1.1. The Direct Chill Casting Process

The semi-continuous direct chill (DC) casting method was introduced in 1935 to produce large aluminum ingots for rolling, extrusion, and forging applications. Since its inception, numerous improvements have been made to enhance both the quality and production speed of these ingots [1,2,3,4,5,6,7].
Figure 1 illustrates a schematic diagram of a typical DC casting process and some details about the heat transfer from the ingot. Initially, a bottom block is placed inside the water-cooled mold, and liquid metal is poured into the open mold from the top. Once the liquid metal reaches a certain height and the solid shell has achieved sufficient strength to support the liquid pool, the bottom block is lowered into a pit with a velocity referred to as the casting speed. Molten metal is continuously fed into the mold from the top. As the partially solidified ingot comes out of the mold, water spray directly contacts the cast surface.
During the operation, heat transfer occurs in direct chill casting through several mechanisms. Initially, heat is transferred from the liquid metal to the mold, which is known as primary cooling. Subsequently, heat is further transferred from the ingot surface to the water in contact with it, referred to as secondary cooling. During the start-up phase of the casting process, there is an additional mechanism of heat transport between the base of the ingot and the bottom block [8]. Typically, approximately 80 percent of the heat is removed through secondary cooling during steady-state operation [6]. Due to demands on lightweight construction and energy efficiency in the transportation industry, the utilization of aluminum alloys, especially 6xxx DC casting alloys, is on the rise. The industrial selection of 6xxx alloys is related to the high strength/weight ratio, good corrosion resistance, and reasonable formability of these alloys [9].
Among 6xxx series alloys, AA6111 alloys are widely used in the automotive industry as body sheets for the vehicle, as well as in structural applications. The main alloying elements present in AA6111 alloys include Mg, Si, Cu, and Mn. Given the multi-component nature of alloying elements, AA6111 alloys exhibit a large solidification interval, leading to the formation of as-cast microstructures with different intermetallic phases during solidification. As a result, these alloys are highly prone to hot tearing during DC casting.

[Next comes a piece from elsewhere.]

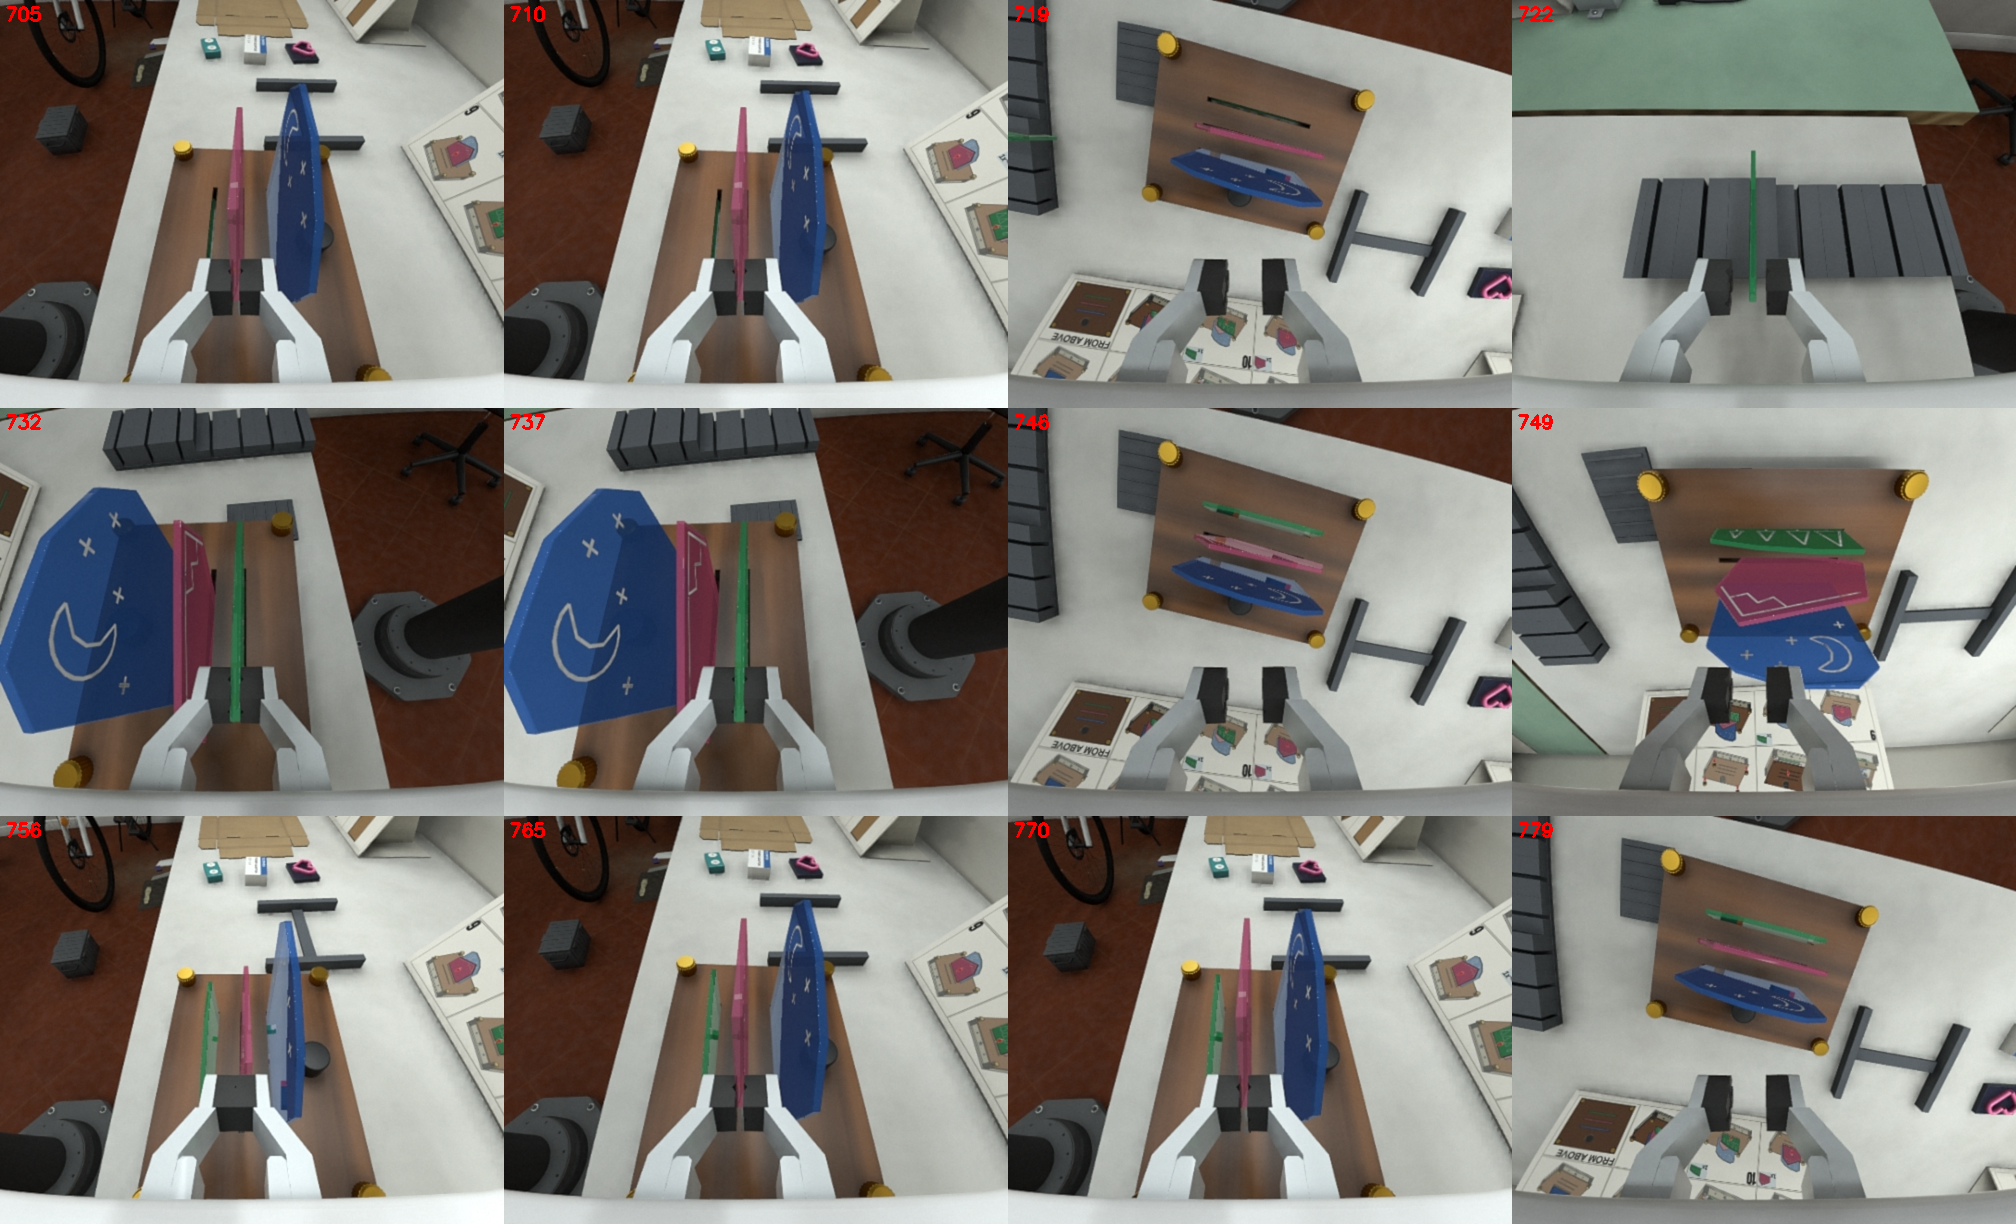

1.2. Hot Tearing in DC Casting

The formation of hot tearing is one of the most important challenges in the DC casting process. This defect is caused by the limited ability of the mushy zone to be healed during the deformation when only a small fraction of the liquid phase is present in the semi-solid mush. These cracks have significant implications for the quality of products and lead to the rejection of the ingot [10]. Managing the thermal cooling conditions during the DC casting process for aluminum sheet ingots is a complex task. Understanding the mechanisms and the required conditions for hot-tearing formation is important for industrial-scale production, but it has not been well-established yet for some hot-tearing-prone alloys. Some investigations have shown that hot tearing and porosity originate from the same cause, but hot tearing additionally necessitates tensile deformation in the mushy zone [11,12]. Other research indicates that hot tears initiate from pores, while others show that hot tearing and porosity are interrelated. As a result, reducing and controlling the formation of porosity considerably improves the ductility of semi-solid materials [13].
The most important processing parameters that influence the tendency for hot tearing are casting speed, casting temperature, and cooling water flow rate [14]. These factors affect melt flow and the cooling conditions of the ingot, which in turn impact the stresses caused by thermal contraction and solidification shrinkage. Researchers generally agree that in aluminum alloys, a higher melt temperature increases the thermal gradient during solidification, leading to the formation of columnar dendritic grains that are more prone to hot tearing compared to equiaxed globular grains [4,14]. Faster casting speeds result in a higher solidification rate and a deeper mushy zone, both of which raise the risk of hot tearing [4]. Additionally, a high cooling water flow rate can create uneven thermal contraction, causing the surface to cool faster than the center, which leads to stress and strain accumulation and ultimately contributes to hot tearing [4,15].
Various criteria for predicting hot tearing have been established [16]. These criteria are based on factors such as strain, strain rate, alloy composition, and solidification conditions [13,17]. One well-studied criterion, based on strain rate, is called the RDG (Rappaz–Drezet–Gremaud) criterion [11]. The RDG criterion focuses on how liquid metal flows between dendrites in the mushy zone. As the solid network becomes more interconnected deeper in the mush, feeding becomes challenging, and the risk of hot tears increases. A critical factor in hot tear development is the liquid pressure drop, which is the difference between metallostatic and local pressures in the mush. Hot tears form if the local pressure falls below the cavitation pressure. Both solid shrinkage and deformation contribute to this pressure drop, which is calculated using a mass balance over the mushy region [11,18].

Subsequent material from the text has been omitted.